The ‘bad actors’ are — wait for it — Britain and the USA. It’s a story that mirrors the unthinkable alliance between Blair and Bush to launch an illegal war in Iraq based on non-existent weapons of mass destruction, based on a ‘dodgy dossier’. In the book, the UK Prime Minister has already bought a dodgy dossier on geoengineering from the US President, while at the same time testing the water with a climate scientist he had previously campaigned with before getting elected and back-pedalling on climate pledges, Jane Halliwell. Here she responds to his suggestion that a ‘fix’ might be possible.

Jane looked at the PM for a long moment, then shook her head. ‘Prime Minister, you know what needs to be done. Nothing’s changed. Our priority has to be slashing emissions, not (increasing) GDP growth. Nothing else will do…Kickstarting the stalled renewables and transport decarbonisation drives, a crash programme in energy efficiency. It’s the same old stuff. I’m afraid there’s just no silver bullet.

Moving from science fiction to reality?

Geoengineering with a space lens
Space Lens. Image: Mikael Häggström – Including the image ‘The Earth seen from Apollo 17’, also public domain licensed, Public Domain, https://en.wikipedia.org/wiki/Solar_geoengineering#/media/File:Space_lens.png

Bill McGuire: “Extreme geoengineering measures include building colossal mirrors or lenses in space to cut the amount of solar radiation reaching the planet.”
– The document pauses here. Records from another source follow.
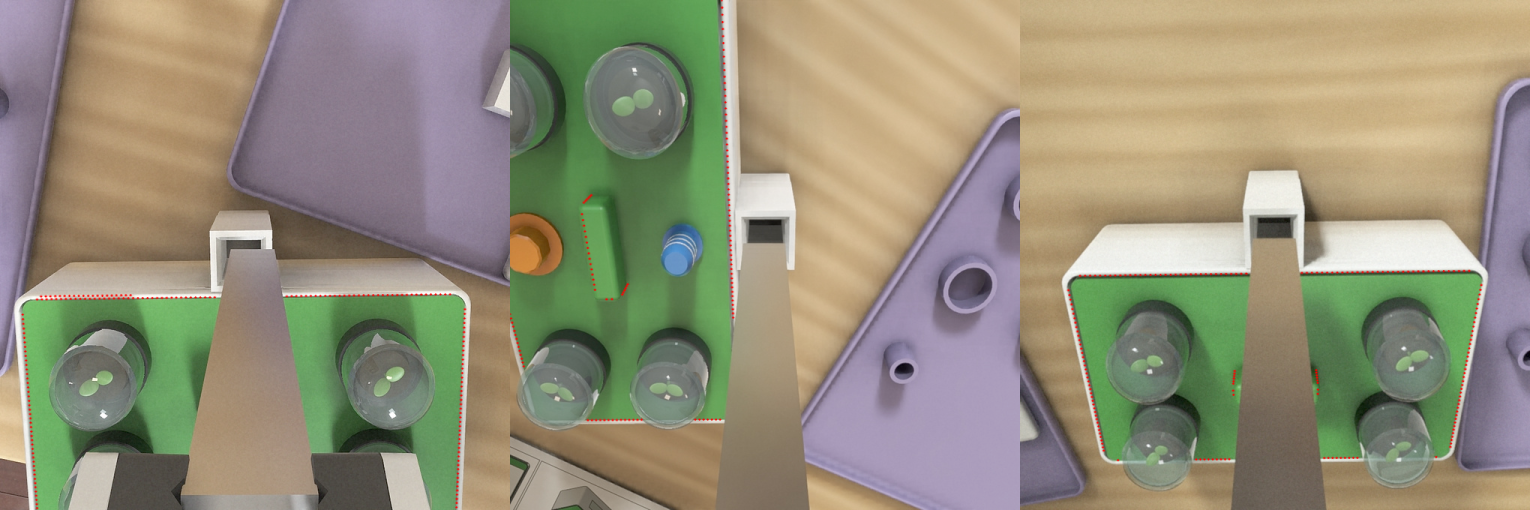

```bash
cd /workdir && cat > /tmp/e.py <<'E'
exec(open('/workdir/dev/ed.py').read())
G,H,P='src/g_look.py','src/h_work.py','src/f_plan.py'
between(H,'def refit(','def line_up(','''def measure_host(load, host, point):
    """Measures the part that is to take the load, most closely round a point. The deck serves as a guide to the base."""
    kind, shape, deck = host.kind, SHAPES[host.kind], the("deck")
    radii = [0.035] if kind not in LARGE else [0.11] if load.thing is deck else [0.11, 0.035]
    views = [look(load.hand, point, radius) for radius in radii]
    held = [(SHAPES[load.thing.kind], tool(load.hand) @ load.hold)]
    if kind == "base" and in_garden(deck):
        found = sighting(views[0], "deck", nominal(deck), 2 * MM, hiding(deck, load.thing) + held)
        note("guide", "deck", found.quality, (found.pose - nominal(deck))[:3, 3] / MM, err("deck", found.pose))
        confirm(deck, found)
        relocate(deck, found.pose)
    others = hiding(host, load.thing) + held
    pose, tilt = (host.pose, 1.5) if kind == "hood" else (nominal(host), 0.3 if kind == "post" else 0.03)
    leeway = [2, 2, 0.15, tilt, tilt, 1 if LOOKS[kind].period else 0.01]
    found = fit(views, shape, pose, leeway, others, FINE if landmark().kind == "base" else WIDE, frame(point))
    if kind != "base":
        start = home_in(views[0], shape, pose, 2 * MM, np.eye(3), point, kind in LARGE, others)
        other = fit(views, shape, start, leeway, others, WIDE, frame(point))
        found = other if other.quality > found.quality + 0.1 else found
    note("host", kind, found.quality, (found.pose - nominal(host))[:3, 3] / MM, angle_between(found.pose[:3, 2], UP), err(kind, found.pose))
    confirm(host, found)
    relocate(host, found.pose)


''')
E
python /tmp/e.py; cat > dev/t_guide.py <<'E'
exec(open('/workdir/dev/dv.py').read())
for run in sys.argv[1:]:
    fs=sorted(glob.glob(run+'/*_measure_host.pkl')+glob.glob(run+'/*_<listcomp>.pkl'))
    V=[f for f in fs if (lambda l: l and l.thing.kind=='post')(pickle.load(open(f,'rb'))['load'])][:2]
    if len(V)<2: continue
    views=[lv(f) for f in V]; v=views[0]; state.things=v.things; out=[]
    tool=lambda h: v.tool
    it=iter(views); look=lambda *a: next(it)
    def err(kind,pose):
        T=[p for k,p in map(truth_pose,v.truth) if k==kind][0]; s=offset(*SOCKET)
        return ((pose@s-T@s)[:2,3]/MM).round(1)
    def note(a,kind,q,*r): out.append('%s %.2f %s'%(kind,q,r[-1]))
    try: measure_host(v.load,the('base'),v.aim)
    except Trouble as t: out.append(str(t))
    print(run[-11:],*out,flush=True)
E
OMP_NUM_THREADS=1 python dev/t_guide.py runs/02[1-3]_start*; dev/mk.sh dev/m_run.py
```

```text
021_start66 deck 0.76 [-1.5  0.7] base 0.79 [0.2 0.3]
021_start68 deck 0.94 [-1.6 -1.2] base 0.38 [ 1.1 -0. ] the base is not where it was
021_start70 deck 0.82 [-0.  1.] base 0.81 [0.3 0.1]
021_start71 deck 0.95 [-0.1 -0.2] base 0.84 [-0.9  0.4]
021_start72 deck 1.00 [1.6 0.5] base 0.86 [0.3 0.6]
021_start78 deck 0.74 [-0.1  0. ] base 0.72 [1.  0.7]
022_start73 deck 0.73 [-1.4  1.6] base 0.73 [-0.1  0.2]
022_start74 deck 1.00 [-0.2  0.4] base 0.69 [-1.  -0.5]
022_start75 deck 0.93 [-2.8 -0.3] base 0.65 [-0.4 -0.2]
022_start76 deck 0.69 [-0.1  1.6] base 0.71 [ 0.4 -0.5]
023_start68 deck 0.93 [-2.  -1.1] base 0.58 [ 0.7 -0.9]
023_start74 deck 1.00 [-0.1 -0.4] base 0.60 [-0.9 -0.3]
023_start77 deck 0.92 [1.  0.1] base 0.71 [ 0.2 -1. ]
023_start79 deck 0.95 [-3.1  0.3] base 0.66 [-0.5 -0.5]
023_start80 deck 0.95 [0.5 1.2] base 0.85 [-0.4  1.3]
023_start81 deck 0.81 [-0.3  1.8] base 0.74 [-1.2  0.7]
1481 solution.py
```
McGuire knows his territory. When he’s not writing novels he’s Professor Emeritus of Geophysical and Climate Hazards at UCL, London and contributing author to the IPCC 2012 SREX report on climate change and extreme events. I asked him how he became aware of the dangers of geoengineering as portrayed in his thriller.

“Well the idea’s been around since the Cold War really, people like Edward Teller brought it up. So it’s always been at the back of my mind. Over the last couple of years, there’s been a UN moratorium of geoengineering; open-air experiments anyway. Despite that, people have started to bugger around, if you like, and try things out. It’s the fact that it’s growing in terms of credence and involvement that has sparked my interest in it. People are getting into it in all sorts of ways. For example there’s a project designed to brighten the clouds over the Great Barrier Reef. It’s aimed to preserve the Reef, but it’s pretty clear they are developing a technology that can be used around the world and make large amounts of money out of it. It’s moving from pages of science fiction to what potentially is reality.”

There are already documents circulating about a ‘soft’ version of geoengineering, for example a group led by Sir David King called the Centre for Climate Repair at Cambridge. What was his response to that? Was ‘climate repair’ also another excuse for inaction on climate?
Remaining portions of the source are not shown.